I have a few questions:
- Can I apply $(\star)$ given $z_0$ is a singularity point inside $C$?
- I know that the power series of $g$ uniformly converges in $D$. Is it true to say that the term-by-term integration of the series would also be uniformly convergent (as I suggested in my proof)?
- My initial thought was to use Morera's Theorem. Given $R=\mathrm{Res}(f,z_0)$, we know the integral of $g$ on every triangular curve s.t. $z_0$ is inside of it would be zero. The statement is true for every other curve in $D$ too (since $g$ is holomorphic). So I wanted to conclude that $g$ is actually holomorphic on $z_0$ too but it just didn't feel right.
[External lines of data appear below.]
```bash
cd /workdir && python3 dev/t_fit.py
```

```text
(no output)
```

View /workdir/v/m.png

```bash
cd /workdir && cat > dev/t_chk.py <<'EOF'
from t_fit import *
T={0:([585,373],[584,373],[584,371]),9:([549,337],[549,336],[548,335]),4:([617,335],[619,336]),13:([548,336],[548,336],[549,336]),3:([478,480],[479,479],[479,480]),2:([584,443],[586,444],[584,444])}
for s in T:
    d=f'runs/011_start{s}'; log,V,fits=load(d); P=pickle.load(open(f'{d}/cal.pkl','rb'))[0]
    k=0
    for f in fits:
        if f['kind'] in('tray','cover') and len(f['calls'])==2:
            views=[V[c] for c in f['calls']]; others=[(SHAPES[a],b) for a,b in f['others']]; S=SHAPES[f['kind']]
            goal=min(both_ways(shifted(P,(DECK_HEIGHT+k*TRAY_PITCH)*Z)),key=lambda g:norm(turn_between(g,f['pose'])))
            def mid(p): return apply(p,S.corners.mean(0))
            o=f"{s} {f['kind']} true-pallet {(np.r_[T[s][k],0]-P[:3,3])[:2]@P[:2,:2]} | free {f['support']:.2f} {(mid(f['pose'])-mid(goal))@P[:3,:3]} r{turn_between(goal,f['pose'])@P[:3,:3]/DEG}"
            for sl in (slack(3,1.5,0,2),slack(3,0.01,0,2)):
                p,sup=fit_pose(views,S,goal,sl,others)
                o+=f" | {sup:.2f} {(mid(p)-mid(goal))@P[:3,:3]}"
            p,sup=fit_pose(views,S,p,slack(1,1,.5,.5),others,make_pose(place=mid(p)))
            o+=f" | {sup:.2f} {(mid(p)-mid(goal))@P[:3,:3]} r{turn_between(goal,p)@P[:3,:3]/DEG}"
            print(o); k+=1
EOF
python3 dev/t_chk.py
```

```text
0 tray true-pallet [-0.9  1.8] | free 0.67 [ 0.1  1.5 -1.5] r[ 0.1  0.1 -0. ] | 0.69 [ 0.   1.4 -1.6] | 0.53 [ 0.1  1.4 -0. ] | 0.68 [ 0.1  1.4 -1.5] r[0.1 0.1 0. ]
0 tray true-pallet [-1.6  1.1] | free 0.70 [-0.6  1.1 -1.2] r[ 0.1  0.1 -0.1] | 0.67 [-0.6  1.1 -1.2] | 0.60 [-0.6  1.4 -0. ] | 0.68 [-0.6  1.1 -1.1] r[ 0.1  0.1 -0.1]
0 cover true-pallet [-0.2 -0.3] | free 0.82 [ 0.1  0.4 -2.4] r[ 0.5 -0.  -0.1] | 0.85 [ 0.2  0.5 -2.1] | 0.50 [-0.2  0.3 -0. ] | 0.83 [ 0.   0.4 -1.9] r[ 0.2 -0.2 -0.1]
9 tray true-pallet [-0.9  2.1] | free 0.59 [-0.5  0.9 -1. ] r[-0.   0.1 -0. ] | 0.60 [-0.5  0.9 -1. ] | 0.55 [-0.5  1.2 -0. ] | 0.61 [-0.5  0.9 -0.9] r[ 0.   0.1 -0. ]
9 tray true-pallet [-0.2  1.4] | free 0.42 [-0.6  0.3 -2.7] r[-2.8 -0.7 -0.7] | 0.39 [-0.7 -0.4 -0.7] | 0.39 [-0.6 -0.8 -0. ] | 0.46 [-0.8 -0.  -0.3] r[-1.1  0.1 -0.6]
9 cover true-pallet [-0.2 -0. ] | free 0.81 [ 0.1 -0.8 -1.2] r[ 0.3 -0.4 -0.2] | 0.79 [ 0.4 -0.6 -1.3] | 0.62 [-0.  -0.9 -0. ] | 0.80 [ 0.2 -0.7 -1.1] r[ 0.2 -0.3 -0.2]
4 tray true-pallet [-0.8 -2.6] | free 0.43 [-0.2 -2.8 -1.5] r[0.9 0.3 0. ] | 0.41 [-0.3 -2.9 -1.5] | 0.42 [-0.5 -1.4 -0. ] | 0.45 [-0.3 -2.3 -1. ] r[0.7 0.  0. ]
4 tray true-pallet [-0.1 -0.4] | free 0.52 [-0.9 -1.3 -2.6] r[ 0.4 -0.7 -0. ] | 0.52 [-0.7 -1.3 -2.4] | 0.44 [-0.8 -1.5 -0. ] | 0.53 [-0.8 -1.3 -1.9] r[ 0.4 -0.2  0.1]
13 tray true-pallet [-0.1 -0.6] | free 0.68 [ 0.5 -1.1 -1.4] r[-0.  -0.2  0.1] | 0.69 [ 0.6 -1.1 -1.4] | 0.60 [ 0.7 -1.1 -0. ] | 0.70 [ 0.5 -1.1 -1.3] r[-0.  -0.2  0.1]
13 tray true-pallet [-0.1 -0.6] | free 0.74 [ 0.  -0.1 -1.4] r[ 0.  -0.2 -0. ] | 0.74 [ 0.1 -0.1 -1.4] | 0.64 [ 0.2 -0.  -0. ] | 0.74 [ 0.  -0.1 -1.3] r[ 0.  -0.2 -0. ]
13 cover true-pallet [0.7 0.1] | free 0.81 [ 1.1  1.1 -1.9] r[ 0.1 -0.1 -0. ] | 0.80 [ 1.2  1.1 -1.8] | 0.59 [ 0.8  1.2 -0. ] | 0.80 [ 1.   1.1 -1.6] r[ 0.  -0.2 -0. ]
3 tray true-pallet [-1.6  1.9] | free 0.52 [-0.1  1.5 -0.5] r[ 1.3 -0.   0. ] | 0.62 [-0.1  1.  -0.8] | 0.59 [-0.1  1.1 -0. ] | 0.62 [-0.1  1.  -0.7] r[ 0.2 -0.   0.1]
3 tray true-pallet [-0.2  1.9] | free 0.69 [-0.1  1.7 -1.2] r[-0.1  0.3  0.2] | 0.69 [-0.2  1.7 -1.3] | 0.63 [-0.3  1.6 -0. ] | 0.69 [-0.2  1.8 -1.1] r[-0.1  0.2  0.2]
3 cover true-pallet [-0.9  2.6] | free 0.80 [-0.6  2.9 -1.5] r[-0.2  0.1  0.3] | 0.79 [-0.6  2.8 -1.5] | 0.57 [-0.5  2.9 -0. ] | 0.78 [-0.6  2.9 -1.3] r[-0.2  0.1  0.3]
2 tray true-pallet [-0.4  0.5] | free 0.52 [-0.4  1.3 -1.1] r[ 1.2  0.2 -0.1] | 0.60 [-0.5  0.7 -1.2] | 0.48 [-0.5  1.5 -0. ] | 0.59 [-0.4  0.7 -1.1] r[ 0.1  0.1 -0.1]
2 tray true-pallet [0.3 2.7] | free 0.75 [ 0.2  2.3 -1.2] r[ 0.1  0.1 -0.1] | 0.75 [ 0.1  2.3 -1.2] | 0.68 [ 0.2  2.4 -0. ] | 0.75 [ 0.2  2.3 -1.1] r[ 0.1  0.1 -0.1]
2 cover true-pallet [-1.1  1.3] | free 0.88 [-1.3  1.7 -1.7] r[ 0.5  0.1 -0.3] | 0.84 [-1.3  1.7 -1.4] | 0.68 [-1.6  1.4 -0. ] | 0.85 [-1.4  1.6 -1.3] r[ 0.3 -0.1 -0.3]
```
I know that $g$ must be continuous in order for Morera's Theorem to hold, but $g$ might not be continuous on $z_0$.
Yes I would like my solution to be verified (or perhaps not), but also I would love to hear your solutions too since I couldn't find any others.
Thanks!
Best Answer
I will address each question in order.
To define a primitive $G$ we have to give a value $G(p)= K$ at some point $p\in D$. Then $$ G(z) = \int_p^z g(\zeta)d\zeta + K $$ is well defined and holomorphic on $D$ because the integral is path independent. Indeed by path independence we have $$ \lim\limits_{h\to 0} \frac{G(z+h) - G(z)- g(z)h}{h} = \lim\limits_{h\to 0} \int\limits_z^{z+h}\frac{g(\zeta)-g(z)}{h}d\zeta = 0. $$ The uniform convergence (on compact subsets) implies that $G(z)$ is pointwise the series given by term by term integration. And the uniqueness of Laurent expansion says that $$ G(z) = \sum_{n=-\infty \\ n\neq-1}^{\infty}a_n\frac{(z-z_0)^{n+1}}{n+1}+K $$ is indeed the Laurent expansion for $G$ and, as a consequence, it converges uniformly on compact subsets.
Consider the function $g(z) = \dfrac{1}{z^2}$ defined on $D = \mathbb{C}\setminus \{0\}$. It has a primitive $G(z) = \dfrac{-1}{z}$ on $D$ but $g$ cannot be holomorphicaly extended over the origin.